Non à la charia dans les banques

Publié le 09/01/2010 à 00:00

Non à la charia dans les banques

Publié le 09/01/2010 à 00:00

Par Jean-Paul Gagné

Le gouvernement Harper devra bientôt décider s'il permet à des banques canadiennes de recueillir de l'épargne et d'accorder des prêts en respectant les principes de la charia, qui interdit l'intérêt.


Selon des documents obtenus par La Presse à la fin décembre en vertu de la Loi sur l'accès à l'information, la ministre responsable de la Société canadienne d'hypothèques et de logement (SCHL), Diane Finley, a en mains une étude du cabinet d'avocats Gowlings sur cette question épineuse. L'étude, réalisée à la demande de la SCHL et remise au gouvernement il y a au moins un an, serait rendue publique en 2010.


La SCHL a été amenée à s'intéresser à cette question parce qu'elle garantit des prêts à l'habitation, un dispositif attrayant pour les organisations islamistes, qui visent le développement de projets immobiliers résidentiels destinés à une clientèle musulmane.


Pour sa part, le Bureau du surintendant des institutions financières, qui relève du ministre des Finances, Jim Flaherty, a reçu au moins deux demandes de création d'une banque islamique. L'une vient d'AlBassam House de Calgary, qui a ses racines en Arabie-Saoudite. Si un permis lui est accordé, l'institution fera affaire sous le nom d'Al Salam Bank Canada. L'autre demande est confidentielle.


Le gouvernement Harper tergiverse dans ce dossier, comme dans le cas de toutes les affaires qui concernent des groupes religieux.


En vertu de la Loi sur les banques, aucune banque canadienne ne peut recueillir de l'épargne et faire des prêts en respectant la charia, une loi islamique qui régit la vie religieuse, politique et sociale dans certains États musulmans, et que des activistes veulent implanter dans d'autres pays où vivent des minorités musulmanes. La charia interdit l'intérêt selon une interprétation discutable du Coran, livre sacré écrit par le prophète Mahomet à la suite des révélations d'Allah. Le Coran interdirait plutôt l'" usure ", c'est-à-dire le paiement d'un " intérêt excessif ".


Selon Tarek Fatah, fondateur du Muslim Canadian Congress (MCC), le concept de banque islamique a été développé par des idéologues pendant les années 1920, et les premières banques respectueuses de la charia sont apparues au Pakistan et au Moyen-Orient au cours des années 1970. Depuis, elles se multiplient, si bien que des banques britanniques, américaines et canadiennes (telles les banques Royale et de Montréal) ont établi des filiales respectueuses de cette pratique pour leurs activités au Moyen-Orient.
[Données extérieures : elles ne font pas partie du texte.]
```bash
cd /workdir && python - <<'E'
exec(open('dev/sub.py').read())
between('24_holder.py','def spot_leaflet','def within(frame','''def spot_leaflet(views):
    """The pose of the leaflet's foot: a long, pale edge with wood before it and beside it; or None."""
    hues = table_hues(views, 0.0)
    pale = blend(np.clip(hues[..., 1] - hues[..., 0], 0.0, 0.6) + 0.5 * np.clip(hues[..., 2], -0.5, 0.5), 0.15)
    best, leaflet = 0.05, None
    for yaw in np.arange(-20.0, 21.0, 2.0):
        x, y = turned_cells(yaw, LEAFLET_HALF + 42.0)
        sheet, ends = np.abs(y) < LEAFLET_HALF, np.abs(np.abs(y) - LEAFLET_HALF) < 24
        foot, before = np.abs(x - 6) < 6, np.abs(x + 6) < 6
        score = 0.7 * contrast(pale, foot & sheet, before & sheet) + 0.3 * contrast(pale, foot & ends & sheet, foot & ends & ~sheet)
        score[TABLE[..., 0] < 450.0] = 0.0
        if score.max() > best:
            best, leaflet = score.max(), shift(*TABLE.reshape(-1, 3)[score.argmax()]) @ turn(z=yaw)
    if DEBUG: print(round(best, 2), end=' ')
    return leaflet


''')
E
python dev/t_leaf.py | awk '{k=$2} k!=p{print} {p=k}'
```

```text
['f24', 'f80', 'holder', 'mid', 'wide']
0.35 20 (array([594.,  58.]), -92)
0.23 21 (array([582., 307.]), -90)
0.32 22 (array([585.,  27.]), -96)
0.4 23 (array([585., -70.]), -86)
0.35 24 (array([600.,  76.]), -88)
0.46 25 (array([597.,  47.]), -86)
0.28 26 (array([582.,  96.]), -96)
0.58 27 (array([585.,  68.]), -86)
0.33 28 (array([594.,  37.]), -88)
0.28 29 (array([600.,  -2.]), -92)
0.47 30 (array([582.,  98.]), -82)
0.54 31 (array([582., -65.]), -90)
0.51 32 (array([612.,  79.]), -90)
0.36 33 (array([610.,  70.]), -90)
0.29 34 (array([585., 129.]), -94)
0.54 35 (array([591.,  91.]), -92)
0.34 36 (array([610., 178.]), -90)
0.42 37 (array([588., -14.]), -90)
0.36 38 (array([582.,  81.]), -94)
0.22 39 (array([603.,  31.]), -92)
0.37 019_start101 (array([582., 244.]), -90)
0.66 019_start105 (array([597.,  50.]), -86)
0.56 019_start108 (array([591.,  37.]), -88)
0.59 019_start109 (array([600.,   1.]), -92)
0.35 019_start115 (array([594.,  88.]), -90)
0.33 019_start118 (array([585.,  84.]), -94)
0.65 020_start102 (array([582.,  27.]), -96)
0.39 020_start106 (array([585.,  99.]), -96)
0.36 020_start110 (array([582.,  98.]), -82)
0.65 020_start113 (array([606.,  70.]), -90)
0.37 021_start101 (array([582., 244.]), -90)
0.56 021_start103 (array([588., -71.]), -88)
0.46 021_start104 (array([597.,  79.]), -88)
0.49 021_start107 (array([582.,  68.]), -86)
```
Les musulmans qui vivent au Canada sont divisés sur cette question. Alors que certains activistes plaident pour l'établissement de banques islamiques au Canada, le MCC dénonce cette offensive, qu'il voit comme un cheval de Troie des intégristes en faveur de la charia. Cette tentative suit le rejet par le gouvernement ontarien, en 2005, d'une recommandation d'une commission consultative à l'effet de permettre la création de tribunaux islamiques pour régler les conflits familiaux. Cette recommandation a eu des échos jusqu'à l'Assemblée nationale, qui a adopté à l'unanimité une résolution stipulant l'exclusion de la charia dans le règlement des conflits familiaux. La charia avantage les hommes lors de divorces, notamment pour la garde des enfants et le partage du patrimoine familial.


Des prêts conformes à la charia sont déjà consentis au Canada, notamment à Montréal. lls sont consentis par des coopératives qui se rémunèrent de deux façons : soit en participant à la propriété des maisons ou des copropriétés qu'elles financent et en participant au gain en capital à leur revente, soit en exigeant l'achat de parts dans la coopérative par les acquéreurs des maisons. Des frais connexes sont également exigés. De cette façon, l'argent prêté par la coopérative est bel et bien rémunéré, même s'il ne s'agit pas d'intérêt.


Ottawa doit dire non à cette demande pour trois raisons :


1. L'accès à la propriété ne serait pas amélioré, car il n'en coûte pas moins cher de faire affaire avec des institutions islamiques.


2. Le but ultime des promoteurs des banques islamiques n'est pas religieux. C'est un moyen de plus pour ghettoïser, endoctriner et exploiter des musulmans mal informés.


3. La religion n'a pas sa place dans les affaires bancaires, pas plus que dans les autres activités civiles.